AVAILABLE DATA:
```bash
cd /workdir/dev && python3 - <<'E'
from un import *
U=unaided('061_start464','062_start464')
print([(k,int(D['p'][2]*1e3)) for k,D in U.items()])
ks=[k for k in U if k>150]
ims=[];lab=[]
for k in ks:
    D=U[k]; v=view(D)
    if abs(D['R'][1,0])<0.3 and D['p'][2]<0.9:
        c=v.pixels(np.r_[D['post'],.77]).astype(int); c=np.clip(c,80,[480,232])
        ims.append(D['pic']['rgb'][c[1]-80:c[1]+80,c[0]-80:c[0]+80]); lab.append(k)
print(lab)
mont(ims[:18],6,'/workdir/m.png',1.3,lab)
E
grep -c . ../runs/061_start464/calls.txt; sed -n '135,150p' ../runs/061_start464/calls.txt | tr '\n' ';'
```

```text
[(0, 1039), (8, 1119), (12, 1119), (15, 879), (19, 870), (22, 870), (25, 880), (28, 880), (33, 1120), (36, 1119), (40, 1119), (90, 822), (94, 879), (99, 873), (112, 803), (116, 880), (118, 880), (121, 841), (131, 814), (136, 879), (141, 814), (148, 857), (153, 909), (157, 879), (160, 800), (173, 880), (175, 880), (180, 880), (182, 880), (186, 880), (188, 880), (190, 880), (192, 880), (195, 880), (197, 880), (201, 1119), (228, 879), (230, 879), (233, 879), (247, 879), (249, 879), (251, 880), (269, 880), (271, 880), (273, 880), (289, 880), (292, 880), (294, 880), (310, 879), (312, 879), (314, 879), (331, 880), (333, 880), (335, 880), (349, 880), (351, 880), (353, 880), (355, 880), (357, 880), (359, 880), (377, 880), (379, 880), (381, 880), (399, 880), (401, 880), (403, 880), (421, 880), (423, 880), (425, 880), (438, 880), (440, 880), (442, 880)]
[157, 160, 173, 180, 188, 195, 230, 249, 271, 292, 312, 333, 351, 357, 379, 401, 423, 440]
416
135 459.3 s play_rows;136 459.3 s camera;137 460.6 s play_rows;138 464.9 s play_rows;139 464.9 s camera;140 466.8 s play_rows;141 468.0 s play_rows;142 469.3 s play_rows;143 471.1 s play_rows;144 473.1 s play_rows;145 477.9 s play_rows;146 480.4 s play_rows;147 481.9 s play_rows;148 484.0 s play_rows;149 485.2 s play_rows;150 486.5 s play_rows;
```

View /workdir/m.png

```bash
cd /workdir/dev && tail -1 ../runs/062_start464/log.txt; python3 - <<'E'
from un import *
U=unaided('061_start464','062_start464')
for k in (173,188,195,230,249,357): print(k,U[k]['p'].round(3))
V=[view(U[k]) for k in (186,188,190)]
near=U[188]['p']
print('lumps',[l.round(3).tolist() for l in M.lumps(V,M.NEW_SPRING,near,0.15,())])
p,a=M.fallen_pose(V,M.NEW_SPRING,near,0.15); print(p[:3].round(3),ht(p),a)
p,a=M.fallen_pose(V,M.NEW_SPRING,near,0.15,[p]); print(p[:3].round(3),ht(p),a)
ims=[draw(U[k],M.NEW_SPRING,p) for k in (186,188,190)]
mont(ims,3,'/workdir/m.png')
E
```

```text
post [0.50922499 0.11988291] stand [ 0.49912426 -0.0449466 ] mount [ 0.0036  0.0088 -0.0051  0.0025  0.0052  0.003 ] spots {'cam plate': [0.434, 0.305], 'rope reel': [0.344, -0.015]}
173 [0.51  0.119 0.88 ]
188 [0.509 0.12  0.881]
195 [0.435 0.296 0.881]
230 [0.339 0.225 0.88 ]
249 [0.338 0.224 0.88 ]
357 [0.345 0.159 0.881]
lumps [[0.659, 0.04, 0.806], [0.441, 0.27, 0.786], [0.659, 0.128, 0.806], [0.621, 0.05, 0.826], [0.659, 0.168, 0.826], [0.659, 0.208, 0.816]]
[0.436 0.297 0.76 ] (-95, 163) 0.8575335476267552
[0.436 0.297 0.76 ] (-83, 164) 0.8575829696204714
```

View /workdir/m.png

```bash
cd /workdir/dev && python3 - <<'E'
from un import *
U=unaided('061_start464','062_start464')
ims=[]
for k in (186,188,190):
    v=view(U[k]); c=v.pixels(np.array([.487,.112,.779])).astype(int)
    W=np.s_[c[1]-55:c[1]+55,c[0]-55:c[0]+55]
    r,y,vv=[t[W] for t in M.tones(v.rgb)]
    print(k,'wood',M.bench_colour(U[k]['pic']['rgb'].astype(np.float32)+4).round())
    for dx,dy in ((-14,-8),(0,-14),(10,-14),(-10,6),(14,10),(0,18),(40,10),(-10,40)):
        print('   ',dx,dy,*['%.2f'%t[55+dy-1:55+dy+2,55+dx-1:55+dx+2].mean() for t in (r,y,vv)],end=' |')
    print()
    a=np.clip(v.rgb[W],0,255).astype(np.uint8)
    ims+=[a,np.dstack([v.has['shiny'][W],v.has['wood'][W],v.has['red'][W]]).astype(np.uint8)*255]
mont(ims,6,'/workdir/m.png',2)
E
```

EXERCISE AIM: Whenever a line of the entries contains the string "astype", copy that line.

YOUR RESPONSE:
        c=v.pixels(np.r_[D['post'],.77]).astype(int); c=np.clip(c,80,[480,232])
    v=view(U[k]); c=v.pixels(np.array([.487,.112,.779])).astype(int)
    print(k,'wood',M.bench_colour(U[k]['pic']['rgb'].astype(np.float32)+4).round())
    a=np.clip(v.rgb[W],0,255).astype(np.uint8)
    ims+=[a,np.dstack([v.has['shiny'][W],v.has['wood'][W],v.has['red'][W]]).astype(np.uint8)*255]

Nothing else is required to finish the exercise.